Neelavar is a Daivagna Brahmin, traditionally a goldsmith. Just as the cuisine seems to be under attack, the jewellery, too, is facing pressure from competitors. "Karwar-style jewellery has a very special place but with Bengali goldsmiths coming into town, their style has begun to dominate, and perhaps their fish masala too," says Deepak Shenvi, a jewellery exporter.

But nobody can take away the teesra sukka (a small clam) delicacies from the Karwar people. This is evident when you visit the fisherfolk of the Kali riverbed. "We prepared teesra biriyani yesterday," say members of the Waingankar family. But Ashok Hasyagar rings an alarm bell: "Land erosion, sand mining and Seabird's break-water wall to stop waves have altered the undercurrent, and affected the abundance of shell fish."

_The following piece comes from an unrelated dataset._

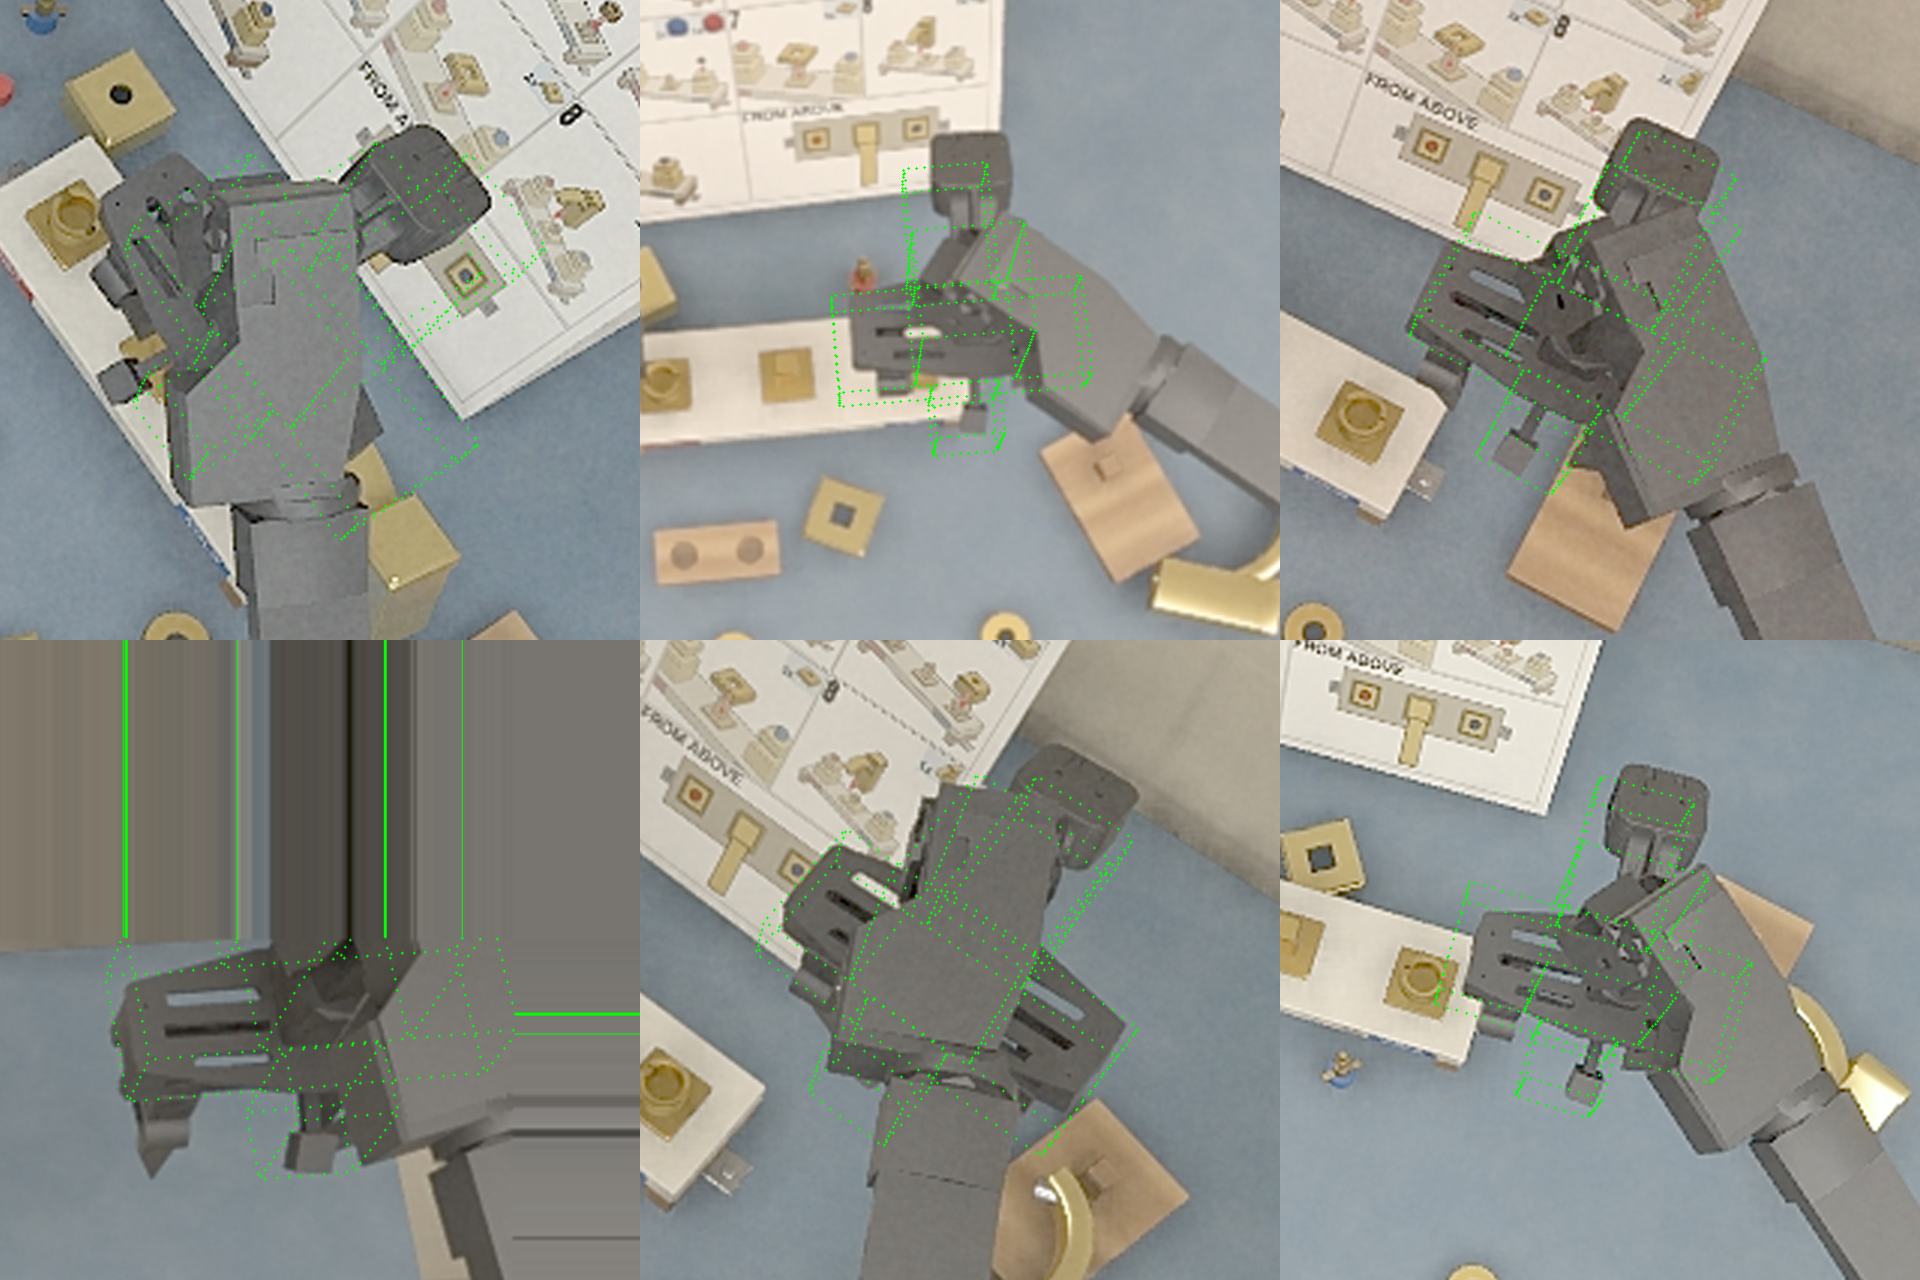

A good number of the Saraswat Brahmins, another important community in the Karwar region, have migrated to Maharashtra. But their food survives, as we discovered at Shweta Homely Food, run by Shyam Sundar Basrur, a Chitrapur Saraswat. He served us delicious thoy, a yellow dal tempered with coconut oil and mustard and solkadi, a drink made of kokam and coconut milk, which tastes divine after a good karli or surmai fish curry. There are other wonderful fish curries, but also Chinese fried rice and kebabs. "We added chicken and mutton to cater to the demands of my clients, mostly bank and government officials transferred here," explains Shyam.

Amidst this torrent of seafood, there is a small pocket in Karwar untouched by fish, called Habbuwada. The Habbus are strict vegetarians who migrated from Bijapur during the Adil Shahi reign. In this 'wada', the talk is about rice porridge, the spicy saru, local greens, papaya, cucumber and sweet gourd. "Other vegetables were alien to us until recently," says Ramachandra Habbu, a college principal.

Tagore, who visited Karwar in 1873, when his uncle was the first Indian judge in the area, wrote of the sea beach: "It reflects the joy of the infinite and thus draws us to lose ourselves in it." But the universe of Konkani cuisine is not exactly infinite, at least not any more.